It’s been 6 months since the UK March lockdown, and our home has been my place for work since then. The study is now invaded by textbooks and papers that used to be in my university office and smells like an old library, but I find it rather a relaxing place to work now as my two young children have returned to school and nursery.
It wasn’t this peaceful back in March and April. My husband and I struggled with the juggling act of work and childcare, and often worked at nights and weekends to catch up. Days seemed to merge into each other to this “never-ending shift” and we had little to look forward to (two cancelled holidays). It was tough physically and mentally, but we tried to stay positive, it was indeed a rare opportunity to spend so much time together as a family. Yet, sometimes we couldn’t help but wondered if life would be easier if we didn’t have children.
Then there were very much mixed feelings when my husband was put on furlough. He took over everything to do with the kids during the day, so that I could focus on my work. For my children, their daddy had become the teacher, the chef and entertainer. Unlike suggested in some studies, that women in academia tended to be the one who took on more childcare related responsibilities in the pandemic, I was fortunate and grateful to have the support from my husband. For me, the hyphen in “work-life balance” was regained to some extent. But there were also many sleepless nights as we worried about his job and our financial stability.
The summer has come and gone so quickly. With work being dominated by the preparation for the new term and implementing changes, I decided to take some annual leave to do research. I am glad that we have the technologies that enables us to communicate and interact, sometimes I feel that the pandemic has brought colleagues closer, other times I do miss the real human interaction.
With the school and nursery reopening, we finally felt some level of normality. However new challenges emerged.

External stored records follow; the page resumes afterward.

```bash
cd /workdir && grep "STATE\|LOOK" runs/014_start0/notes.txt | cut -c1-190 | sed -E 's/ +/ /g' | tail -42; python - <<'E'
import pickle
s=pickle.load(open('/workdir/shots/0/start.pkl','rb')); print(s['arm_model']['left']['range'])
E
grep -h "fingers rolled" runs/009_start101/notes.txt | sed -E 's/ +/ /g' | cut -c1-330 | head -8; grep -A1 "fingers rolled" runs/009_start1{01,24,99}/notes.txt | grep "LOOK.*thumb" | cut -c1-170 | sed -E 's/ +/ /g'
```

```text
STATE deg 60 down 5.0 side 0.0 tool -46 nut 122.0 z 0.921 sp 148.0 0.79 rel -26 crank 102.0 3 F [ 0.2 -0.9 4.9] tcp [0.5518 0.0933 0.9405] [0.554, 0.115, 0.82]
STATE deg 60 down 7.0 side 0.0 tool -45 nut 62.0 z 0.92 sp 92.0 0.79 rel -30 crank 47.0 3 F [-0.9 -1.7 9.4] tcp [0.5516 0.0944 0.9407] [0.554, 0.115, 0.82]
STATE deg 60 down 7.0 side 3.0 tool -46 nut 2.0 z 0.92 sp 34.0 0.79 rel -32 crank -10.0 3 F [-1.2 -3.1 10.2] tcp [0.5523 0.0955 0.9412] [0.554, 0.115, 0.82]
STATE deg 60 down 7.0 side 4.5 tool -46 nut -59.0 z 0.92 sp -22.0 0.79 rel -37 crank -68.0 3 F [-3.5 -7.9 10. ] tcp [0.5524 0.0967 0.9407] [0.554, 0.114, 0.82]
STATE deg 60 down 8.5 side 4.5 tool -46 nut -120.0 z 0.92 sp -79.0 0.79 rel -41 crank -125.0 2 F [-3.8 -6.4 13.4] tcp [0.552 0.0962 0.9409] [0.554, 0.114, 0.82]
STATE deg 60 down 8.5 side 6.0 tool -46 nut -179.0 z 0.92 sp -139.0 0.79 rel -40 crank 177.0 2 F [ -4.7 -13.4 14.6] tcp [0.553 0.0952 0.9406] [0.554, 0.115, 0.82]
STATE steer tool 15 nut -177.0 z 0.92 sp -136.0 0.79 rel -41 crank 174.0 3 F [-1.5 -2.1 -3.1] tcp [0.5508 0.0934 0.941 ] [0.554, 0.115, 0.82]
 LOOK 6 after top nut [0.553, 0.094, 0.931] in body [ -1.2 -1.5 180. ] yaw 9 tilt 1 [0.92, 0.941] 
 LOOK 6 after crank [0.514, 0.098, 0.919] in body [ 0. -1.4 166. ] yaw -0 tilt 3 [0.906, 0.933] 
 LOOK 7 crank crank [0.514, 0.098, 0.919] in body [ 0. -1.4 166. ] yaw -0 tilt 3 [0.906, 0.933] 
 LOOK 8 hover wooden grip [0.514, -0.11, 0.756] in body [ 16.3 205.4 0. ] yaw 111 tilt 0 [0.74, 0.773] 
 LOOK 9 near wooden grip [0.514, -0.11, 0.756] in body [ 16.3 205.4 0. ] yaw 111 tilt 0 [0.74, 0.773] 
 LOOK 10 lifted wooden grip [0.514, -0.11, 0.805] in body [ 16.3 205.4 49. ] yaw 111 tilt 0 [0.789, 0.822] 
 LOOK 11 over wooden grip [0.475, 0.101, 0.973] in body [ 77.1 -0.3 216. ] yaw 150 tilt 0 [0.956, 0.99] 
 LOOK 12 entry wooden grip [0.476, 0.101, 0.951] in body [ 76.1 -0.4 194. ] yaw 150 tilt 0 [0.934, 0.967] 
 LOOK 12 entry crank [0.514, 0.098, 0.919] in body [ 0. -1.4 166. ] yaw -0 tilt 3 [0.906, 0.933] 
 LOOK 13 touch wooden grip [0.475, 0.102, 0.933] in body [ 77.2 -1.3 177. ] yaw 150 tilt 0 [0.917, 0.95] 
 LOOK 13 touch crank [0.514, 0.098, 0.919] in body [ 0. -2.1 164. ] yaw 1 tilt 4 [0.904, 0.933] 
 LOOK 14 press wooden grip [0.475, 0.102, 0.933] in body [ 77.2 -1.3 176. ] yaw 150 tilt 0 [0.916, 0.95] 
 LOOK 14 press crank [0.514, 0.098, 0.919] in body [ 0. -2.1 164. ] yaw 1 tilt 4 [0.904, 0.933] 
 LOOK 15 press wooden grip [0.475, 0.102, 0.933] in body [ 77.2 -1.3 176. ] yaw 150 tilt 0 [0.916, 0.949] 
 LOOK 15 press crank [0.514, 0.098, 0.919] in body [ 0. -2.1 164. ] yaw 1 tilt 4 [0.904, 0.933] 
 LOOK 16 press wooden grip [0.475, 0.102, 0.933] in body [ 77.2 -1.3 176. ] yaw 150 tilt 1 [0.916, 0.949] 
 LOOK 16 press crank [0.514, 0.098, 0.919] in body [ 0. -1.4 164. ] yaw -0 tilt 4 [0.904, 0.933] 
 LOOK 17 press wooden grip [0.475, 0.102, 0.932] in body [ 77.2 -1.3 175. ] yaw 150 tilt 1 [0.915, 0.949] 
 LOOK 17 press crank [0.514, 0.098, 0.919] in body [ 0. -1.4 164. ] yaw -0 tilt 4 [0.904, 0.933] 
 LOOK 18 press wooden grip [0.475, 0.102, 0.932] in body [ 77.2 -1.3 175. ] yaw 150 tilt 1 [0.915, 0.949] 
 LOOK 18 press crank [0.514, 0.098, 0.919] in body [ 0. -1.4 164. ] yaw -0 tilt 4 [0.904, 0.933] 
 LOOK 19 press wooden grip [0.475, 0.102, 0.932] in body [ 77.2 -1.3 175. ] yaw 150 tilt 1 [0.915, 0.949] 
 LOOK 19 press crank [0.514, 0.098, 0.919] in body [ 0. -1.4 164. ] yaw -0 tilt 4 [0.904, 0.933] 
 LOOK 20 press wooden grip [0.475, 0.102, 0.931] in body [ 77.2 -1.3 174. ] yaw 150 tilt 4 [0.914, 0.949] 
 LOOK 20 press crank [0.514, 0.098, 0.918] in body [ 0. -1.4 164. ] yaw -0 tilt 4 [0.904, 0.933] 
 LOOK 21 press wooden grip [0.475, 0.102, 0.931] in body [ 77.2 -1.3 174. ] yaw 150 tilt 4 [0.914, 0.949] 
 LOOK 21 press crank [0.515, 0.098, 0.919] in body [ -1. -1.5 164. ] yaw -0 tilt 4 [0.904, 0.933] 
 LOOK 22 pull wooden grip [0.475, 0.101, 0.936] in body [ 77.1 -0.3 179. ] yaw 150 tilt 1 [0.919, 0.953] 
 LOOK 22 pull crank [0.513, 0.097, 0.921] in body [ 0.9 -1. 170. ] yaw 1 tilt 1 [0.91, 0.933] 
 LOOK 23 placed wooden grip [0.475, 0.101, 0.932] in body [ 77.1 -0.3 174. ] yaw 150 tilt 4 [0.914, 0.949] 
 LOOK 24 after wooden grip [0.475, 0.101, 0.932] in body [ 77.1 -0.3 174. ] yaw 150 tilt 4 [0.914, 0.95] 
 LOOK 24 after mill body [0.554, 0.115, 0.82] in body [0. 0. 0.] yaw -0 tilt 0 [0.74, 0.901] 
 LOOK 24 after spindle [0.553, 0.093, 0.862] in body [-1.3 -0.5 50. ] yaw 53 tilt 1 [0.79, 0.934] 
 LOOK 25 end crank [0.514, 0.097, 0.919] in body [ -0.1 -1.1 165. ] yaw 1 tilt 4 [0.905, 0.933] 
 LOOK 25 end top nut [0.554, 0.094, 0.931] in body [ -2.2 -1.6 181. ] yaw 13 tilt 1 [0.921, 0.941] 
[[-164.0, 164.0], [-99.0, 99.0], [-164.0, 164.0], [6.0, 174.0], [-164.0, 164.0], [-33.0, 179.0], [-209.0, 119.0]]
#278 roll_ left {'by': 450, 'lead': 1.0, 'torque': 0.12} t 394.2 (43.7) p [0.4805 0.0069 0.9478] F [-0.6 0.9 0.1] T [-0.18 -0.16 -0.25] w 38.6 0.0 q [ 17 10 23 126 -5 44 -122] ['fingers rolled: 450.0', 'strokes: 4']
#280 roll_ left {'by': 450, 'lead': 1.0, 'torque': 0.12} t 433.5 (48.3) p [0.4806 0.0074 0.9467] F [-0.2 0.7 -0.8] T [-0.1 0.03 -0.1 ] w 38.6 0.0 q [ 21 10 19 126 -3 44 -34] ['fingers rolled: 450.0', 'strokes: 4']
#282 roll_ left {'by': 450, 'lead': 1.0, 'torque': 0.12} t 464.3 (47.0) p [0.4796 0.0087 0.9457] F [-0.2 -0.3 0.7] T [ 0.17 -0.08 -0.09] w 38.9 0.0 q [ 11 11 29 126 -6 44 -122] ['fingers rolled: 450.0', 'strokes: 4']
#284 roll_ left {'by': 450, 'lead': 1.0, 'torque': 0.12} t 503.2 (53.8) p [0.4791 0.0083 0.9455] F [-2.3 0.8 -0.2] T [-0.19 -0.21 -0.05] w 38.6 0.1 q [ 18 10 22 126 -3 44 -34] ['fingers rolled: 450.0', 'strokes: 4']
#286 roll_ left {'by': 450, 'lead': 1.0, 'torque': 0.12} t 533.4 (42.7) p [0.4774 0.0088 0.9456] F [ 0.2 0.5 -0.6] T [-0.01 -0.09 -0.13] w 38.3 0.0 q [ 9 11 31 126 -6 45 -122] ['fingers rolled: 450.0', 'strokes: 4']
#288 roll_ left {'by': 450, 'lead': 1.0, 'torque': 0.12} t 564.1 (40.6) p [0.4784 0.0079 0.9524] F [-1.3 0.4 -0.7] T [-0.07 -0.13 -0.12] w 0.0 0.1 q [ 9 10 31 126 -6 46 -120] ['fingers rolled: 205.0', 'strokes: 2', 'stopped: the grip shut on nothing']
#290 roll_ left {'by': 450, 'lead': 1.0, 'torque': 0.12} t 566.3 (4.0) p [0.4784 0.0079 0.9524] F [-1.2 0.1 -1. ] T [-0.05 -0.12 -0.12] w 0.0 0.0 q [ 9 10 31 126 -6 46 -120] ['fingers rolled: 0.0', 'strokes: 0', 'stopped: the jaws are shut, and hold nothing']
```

My husband was called back to work a lot earlier than we thought (which is great), we had to sort out childcare fairly quickly. Fortunately nursery at the university was able to accommodate our last minute request. We needed to work out the logistics with reduced opening hours in nursery and afterschool care, which involves extra commuting time for me or a day at work without a lunch break for my husband; we still yet need to sort out school holiday childcare as our usual holiday clubs are either not running or can’t quite decide whether to run or not. On the bright side, the university was flexible, and allowed me to change tutorial sessions to accommodate my childcare situation. I can do more school runs, I spend more time with my 7 years old son. I am grateful that he can spend an hour or two doing school work while I work from home. It is our special time together in the study after school, and I truly treasure it. I do feel more productive in this new but balanced work-life situation.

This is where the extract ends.